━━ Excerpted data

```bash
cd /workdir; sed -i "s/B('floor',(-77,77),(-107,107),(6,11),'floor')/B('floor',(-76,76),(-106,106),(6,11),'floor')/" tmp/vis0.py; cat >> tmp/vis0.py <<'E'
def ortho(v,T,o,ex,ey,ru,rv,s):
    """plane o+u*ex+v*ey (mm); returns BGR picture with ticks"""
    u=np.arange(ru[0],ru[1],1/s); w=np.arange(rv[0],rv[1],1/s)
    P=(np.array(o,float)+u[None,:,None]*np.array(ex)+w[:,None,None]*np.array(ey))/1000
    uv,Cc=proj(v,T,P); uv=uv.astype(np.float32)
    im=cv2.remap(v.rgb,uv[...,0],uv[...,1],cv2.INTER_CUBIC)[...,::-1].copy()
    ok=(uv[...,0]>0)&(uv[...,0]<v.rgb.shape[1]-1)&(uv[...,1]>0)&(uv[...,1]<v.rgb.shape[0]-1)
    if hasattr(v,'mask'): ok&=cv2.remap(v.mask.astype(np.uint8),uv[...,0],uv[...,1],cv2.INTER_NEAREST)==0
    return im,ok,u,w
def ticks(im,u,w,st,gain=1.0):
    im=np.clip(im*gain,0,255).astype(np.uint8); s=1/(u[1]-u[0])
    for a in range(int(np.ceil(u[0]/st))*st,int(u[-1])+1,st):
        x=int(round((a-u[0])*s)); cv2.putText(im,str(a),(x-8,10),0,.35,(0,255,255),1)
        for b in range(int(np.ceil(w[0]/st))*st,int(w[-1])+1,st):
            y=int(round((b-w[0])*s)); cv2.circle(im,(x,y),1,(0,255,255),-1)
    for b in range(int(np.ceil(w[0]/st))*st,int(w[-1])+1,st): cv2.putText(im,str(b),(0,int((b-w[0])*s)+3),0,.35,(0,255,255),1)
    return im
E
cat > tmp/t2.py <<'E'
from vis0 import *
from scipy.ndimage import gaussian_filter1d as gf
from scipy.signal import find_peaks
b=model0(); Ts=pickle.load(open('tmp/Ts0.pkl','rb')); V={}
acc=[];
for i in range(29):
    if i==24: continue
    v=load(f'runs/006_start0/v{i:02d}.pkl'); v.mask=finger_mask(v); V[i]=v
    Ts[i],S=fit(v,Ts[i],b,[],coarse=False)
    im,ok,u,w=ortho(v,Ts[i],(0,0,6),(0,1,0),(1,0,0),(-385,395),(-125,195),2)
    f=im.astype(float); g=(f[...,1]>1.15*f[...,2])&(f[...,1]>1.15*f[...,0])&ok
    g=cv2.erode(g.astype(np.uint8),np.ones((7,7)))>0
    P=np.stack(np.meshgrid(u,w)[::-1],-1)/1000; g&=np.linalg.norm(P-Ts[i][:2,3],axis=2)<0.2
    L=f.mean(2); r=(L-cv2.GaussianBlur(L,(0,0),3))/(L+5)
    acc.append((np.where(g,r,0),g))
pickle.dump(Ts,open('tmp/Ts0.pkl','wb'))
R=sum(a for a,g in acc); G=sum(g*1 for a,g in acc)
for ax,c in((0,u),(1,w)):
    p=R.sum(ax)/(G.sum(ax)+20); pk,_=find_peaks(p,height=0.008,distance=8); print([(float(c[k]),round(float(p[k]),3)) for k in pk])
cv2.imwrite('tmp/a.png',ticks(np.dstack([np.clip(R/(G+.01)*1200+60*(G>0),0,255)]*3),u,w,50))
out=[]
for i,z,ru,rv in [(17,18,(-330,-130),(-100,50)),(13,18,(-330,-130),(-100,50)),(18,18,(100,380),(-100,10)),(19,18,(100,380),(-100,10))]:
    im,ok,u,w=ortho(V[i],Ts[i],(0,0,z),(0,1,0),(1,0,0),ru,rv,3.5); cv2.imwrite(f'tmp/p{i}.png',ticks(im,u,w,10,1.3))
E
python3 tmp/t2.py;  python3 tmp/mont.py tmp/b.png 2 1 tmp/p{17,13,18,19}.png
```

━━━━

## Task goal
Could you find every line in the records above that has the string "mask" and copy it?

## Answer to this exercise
    if hasattr(v,'mask'): ok&=cv2.remap(v.mask.astype(np.uint8),uv[...,0],uv[...,1],cv2.INTER_NEAREST)==0
    v=load(f'runs/006_start0/v{i:02d}.pkl'); v.mask=finger_mask(v); V[i]=v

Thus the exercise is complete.